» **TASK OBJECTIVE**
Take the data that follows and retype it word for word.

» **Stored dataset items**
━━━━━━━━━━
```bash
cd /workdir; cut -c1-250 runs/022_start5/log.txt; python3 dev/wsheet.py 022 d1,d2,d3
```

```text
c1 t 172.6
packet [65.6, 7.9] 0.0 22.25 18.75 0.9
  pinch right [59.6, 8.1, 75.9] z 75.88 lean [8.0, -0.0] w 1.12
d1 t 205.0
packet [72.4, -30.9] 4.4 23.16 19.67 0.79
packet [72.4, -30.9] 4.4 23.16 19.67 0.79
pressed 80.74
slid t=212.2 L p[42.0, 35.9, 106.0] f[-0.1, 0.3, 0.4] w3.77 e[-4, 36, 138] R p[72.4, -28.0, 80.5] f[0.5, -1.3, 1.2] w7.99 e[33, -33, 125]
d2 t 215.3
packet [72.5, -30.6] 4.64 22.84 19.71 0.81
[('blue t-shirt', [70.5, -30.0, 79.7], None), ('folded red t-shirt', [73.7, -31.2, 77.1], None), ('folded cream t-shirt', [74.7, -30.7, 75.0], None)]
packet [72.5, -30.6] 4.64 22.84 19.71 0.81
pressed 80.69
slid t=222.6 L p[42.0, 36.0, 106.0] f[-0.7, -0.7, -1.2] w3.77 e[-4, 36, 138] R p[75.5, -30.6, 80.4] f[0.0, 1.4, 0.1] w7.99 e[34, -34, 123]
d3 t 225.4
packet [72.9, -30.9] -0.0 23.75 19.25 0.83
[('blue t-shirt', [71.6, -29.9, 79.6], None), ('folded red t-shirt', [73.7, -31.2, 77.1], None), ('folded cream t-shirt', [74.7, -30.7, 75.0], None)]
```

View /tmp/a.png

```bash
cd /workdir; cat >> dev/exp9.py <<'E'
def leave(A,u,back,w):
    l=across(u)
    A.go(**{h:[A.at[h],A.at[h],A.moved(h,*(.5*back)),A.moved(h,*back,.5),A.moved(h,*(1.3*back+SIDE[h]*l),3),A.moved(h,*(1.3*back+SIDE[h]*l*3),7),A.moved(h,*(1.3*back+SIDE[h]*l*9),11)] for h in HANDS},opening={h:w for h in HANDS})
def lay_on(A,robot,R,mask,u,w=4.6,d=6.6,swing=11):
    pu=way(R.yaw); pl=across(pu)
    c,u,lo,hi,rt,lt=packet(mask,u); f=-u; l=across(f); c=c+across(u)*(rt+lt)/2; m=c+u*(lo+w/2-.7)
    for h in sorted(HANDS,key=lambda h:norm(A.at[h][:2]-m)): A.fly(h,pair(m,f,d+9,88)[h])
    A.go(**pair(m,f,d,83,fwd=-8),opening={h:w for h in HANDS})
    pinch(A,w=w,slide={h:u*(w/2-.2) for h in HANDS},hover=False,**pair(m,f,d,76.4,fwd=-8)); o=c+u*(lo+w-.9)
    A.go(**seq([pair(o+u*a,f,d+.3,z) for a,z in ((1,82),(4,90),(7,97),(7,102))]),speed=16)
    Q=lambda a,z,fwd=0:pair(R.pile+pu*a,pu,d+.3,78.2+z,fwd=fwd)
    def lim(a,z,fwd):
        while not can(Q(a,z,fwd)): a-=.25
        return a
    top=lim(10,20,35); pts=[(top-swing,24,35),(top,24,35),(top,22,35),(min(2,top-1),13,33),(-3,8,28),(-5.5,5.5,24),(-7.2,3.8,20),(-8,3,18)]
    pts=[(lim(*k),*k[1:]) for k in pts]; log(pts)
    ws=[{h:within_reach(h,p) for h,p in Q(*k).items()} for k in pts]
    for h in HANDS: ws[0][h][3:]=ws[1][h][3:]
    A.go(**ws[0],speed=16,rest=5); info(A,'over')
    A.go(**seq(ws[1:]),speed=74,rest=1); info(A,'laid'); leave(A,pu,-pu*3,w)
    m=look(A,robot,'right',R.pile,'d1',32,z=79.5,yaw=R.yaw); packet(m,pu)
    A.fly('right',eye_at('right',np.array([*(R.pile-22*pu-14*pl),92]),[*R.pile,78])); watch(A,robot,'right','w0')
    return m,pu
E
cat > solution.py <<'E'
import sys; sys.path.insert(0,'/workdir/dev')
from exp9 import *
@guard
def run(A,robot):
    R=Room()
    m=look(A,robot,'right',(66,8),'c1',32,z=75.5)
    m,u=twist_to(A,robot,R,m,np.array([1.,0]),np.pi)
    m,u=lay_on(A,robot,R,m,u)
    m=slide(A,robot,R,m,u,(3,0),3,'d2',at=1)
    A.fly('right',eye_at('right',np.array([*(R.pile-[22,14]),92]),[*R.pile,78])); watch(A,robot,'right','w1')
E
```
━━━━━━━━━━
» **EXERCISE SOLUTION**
```bash
cd /workdir; cut -c1-250 runs/022_start5/log.txt; python3 dev/wsheet.py 022 d1,d2,d3
```

```text
c1 t 172.6
packet [65.6, 7.9] 0.0 22.25 18.75 0.9
  pinch right [59.6, 8.1, 75.9] z 75.88 lean [8.0, -0.0] w 1.12
d1 t 205.0
packet [72.4, -30.9] 4.4 23.16 19.67 0.79
packet [72.4, -30.9] 4.4 23.16 19.67 0.79
pressed 80.74
slid t=212.2 L p[42.0, 35.9, 106.0] f[-0.1, 0.3, 0.4] w3.77 e[-4, 36, 138] R p[72.4, -28.0, 80.5] f[0.5, -1.3, 1.2] w7.99 e[33, -33, 125]
d2 t 215.3
packet [72.5, -30.6] 4.64 22.84 19.71 0.81
[('blue t-shirt', [70.5, -30.0, 79.7], None), ('folded red t-shirt', [73.7, -31.2, 77.1], None), ('folded cream t-shirt', [74.7, -30.7, 75.0], None)]
packet [72.5, -30.6] 4.64 22.84 19.71 0.81
pressed 80.69
slid t=222.6 L p[42.0, 36.0, 106.0] f[-0.7, -0.7, -1.2] w3.77 e[-4, 36, 138] R p[75.5, -30.6, 80.4] f[0.0, 1.4, 0.1] w7.99 e[34, -34, 123]
d3 t 225.4
packet [72.9, -30.9] -0.0 23.75 19.25 0.83
[('blue t-shirt', [71.6, -29.9, 79.6], None), ('folded red t-shirt', [73.7, -31.2, 77.1], None), ('folded cream t-shirt', [74.7, -30.7, 75.0], None)]
```

View /tmp/a.png

```bash
cd /workdir; cat >> dev/exp9.py <<'E'
def leave(A,u,back,w):
    l=across(u)
    A.go(**{h:[A.at[h],A.at[h],A.moved(h,*(.5*back)),A.moved(h,*back,.5),A.moved(h,*(1.3*back+SIDE[h]*l),3),A.moved(h,*(1.3*back+SIDE[h]*l*3),7),A.moved(h,*(1.3*back+SIDE[h]*l*9),11)] for h in HANDS},opening={h:w for h in HANDS})
def lay_on(A,robot,R,mask,u,w=4.6,d=6.6,swing=11):
    pu=way(R.yaw); pl=across(pu)
    c,u,lo,hi,rt,lt=packet(mask,u); f=-u; l=across(f); c=c+across(u)*(rt+lt)/2; m=c+u*(lo+w/2-.7)
    for h in sorted(HANDS,key=lambda h:norm(A.at[h][:2]-m)): A.fly(h,pair(m,f,d+9,88)[h])
    A.go(**pair(m,f,d,83,fwd=-8),opening={h:w for h in HANDS})
    pinch(A,w=w,slide={h:u*(w/2-.2) for h in HANDS},hover=False,**pair(m,f,d,76.4,fwd=-8)); o=c+u*(lo+w-.9)
    A.go(**seq([pair(o+u*a,f,d+.3,z) for a,z in ((1,82),(4,90),(7,97),(7,102))]),speed=16)
    Q=lambda a,z,fwd=0:pair(R.pile+pu*a,pu,d+.3,78.2+z,fwd=fwd)
    def lim(a,z,fwd):
        while not can(Q(a,z,fwd)): a-=.25
        return a
    top=lim(10,20,35); pts=[(top-swing,24,35),(top,24,35),(top,22,35),(min(2,top-1),13,33),(-3,8,28),(-5.5,5.5,24),(-7.2,3.8,20),(-8,3,18)]
    pts=[(lim(*k),*k[1:]) for k in pts]; log(pts)
    ws=[{h:within_reach(h,p) for h,p in Q(*k).items()} for k in pts]
    for h in HANDS: ws[0][h][3:]=ws[1][h][3:]
    A.go(**ws[0],speed=16,rest=5); info(A,'over')
    A.go(**seq(ws[1:]),speed=74,rest=1); info(A,'laid'); leave(A,pu,-pu*3,w)
    m=look(A,robot,'right',R.pile,'d1',32,z=79.5,yaw=R.yaw); packet(m,pu)
    A.fly('right',eye_at('right',np.array([*(R.pile-22*pu-14*pl),92]),[*R.pile,78])); watch(A,robot,'right','w0')
    return m,pu
E
cat > solution.py <<'E'
import sys; sys.path.insert(0,'/workdir/dev')
from exp9 import *
@guard
def run(A,robot):
    R=Room()
    m=look(A,robot,'right',(66,8),'c1',32,z=75.5)
    m,u=twist_to(A,robot,R,m,np.array([1.,0]),np.pi)
    m,u=lay_on(A,robot,R,m,u)
    m=slide(A,robot,R,m,u,(3,0),3,'d2',at=1)
    A.fly('right',eye_at('right',np.array([*(R.pile-[22,14]),92]),[*R.pile,78])); watch(A,robot,'right','w1')
E
```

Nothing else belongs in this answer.